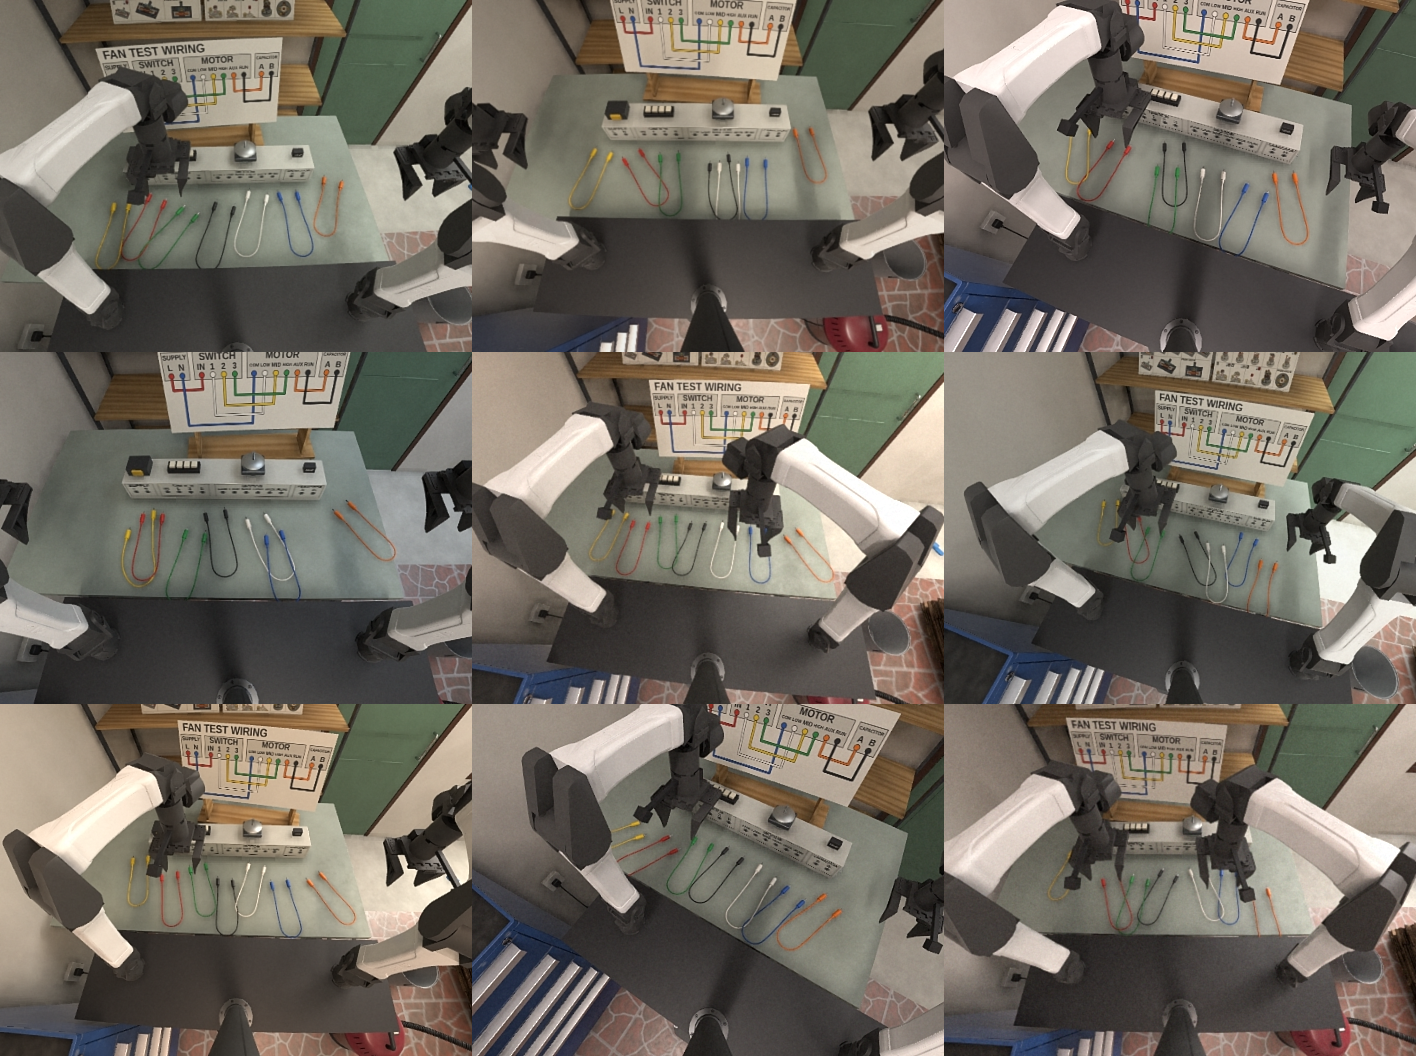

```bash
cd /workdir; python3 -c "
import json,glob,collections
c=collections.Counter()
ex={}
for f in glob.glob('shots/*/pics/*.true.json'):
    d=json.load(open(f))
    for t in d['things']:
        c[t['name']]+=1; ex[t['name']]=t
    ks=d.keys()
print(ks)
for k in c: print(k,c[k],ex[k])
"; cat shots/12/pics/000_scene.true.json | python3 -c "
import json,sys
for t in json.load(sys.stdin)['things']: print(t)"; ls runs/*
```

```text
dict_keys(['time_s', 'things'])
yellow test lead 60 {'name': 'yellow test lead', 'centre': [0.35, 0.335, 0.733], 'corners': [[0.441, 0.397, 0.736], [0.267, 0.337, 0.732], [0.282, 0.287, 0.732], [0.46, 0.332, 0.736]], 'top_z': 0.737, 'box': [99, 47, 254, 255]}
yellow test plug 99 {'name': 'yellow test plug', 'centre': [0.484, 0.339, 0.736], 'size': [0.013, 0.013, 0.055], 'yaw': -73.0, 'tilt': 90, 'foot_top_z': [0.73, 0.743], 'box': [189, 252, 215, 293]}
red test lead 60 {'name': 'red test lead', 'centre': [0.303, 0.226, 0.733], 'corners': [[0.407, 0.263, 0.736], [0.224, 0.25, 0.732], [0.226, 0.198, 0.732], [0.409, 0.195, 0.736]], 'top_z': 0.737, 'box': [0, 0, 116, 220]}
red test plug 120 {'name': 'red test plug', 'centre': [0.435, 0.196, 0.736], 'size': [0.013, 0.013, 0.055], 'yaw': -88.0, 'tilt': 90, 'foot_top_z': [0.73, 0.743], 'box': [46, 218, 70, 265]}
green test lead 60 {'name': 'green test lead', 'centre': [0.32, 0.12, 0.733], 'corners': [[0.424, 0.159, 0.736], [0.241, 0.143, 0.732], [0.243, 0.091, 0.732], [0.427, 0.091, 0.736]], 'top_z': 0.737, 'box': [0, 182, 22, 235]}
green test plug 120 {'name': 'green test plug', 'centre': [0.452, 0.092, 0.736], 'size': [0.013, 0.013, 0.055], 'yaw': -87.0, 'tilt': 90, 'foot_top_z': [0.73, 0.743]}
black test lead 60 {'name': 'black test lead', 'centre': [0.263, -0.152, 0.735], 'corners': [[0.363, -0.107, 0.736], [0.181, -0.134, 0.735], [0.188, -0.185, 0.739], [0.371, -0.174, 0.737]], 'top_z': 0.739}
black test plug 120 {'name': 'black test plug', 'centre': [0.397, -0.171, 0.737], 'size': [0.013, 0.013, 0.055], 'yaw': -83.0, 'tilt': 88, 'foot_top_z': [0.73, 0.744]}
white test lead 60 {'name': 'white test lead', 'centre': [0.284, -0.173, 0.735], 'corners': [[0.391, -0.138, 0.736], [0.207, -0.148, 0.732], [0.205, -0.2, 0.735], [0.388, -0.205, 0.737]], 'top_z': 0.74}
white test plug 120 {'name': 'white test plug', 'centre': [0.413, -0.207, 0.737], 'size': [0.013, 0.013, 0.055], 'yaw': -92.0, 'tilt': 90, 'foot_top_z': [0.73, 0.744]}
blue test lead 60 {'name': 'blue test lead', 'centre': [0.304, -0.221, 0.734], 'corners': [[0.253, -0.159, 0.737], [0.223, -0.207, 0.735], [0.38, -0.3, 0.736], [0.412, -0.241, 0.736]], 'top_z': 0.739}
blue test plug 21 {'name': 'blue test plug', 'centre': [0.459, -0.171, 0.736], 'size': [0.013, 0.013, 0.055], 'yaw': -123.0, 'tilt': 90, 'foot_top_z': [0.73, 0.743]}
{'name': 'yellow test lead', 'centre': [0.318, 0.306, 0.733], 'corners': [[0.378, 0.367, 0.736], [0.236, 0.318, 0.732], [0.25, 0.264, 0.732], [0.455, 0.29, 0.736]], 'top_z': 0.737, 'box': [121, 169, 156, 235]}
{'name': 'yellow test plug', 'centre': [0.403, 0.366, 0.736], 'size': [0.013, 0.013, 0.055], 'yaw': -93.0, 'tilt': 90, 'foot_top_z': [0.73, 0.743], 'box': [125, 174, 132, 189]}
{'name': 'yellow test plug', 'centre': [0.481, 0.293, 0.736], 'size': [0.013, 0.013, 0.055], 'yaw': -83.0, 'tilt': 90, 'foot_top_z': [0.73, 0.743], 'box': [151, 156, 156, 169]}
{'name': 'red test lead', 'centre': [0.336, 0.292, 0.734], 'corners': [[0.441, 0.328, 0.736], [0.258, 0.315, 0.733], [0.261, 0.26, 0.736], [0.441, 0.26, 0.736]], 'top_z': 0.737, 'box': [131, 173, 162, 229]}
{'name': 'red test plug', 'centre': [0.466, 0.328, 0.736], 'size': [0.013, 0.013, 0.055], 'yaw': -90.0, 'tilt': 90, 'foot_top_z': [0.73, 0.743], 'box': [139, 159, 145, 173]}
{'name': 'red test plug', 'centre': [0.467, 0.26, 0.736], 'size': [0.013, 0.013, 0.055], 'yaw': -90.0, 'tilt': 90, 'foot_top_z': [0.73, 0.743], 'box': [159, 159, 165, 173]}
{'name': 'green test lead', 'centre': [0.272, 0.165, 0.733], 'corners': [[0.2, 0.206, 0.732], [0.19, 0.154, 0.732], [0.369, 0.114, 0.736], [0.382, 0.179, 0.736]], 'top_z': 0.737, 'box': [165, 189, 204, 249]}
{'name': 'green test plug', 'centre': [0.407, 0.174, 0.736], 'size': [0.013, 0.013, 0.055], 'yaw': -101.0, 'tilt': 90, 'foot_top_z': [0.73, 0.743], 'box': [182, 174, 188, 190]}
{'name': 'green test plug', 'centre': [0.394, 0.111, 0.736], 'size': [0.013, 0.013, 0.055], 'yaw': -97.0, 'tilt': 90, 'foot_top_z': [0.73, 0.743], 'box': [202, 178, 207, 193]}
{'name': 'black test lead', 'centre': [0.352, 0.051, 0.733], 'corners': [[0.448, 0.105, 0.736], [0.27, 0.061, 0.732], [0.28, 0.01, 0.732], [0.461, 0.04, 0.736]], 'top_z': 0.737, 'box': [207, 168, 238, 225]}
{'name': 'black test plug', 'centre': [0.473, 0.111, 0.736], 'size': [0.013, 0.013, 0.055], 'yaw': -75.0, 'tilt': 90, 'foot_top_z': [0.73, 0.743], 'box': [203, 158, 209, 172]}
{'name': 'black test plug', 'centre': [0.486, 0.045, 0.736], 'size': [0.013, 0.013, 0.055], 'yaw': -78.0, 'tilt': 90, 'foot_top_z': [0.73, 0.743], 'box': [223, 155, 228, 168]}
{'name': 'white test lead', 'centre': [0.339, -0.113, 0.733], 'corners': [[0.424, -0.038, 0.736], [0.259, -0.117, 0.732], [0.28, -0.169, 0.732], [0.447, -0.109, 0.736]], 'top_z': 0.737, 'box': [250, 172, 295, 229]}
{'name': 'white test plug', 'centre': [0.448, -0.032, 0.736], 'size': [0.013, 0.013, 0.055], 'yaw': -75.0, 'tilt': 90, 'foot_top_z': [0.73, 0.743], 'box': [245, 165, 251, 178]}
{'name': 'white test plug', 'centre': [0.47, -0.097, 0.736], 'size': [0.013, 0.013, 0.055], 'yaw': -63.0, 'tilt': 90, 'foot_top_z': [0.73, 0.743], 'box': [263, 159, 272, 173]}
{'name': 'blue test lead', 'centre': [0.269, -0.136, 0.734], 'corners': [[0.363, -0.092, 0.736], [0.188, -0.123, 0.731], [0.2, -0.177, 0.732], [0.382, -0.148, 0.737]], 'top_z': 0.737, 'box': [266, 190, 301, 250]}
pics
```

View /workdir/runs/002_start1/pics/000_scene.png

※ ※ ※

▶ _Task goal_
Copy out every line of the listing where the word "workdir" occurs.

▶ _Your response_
cd /workdir; python3 -c "
View /workdir/runs/002_start1/pics/000_scene.png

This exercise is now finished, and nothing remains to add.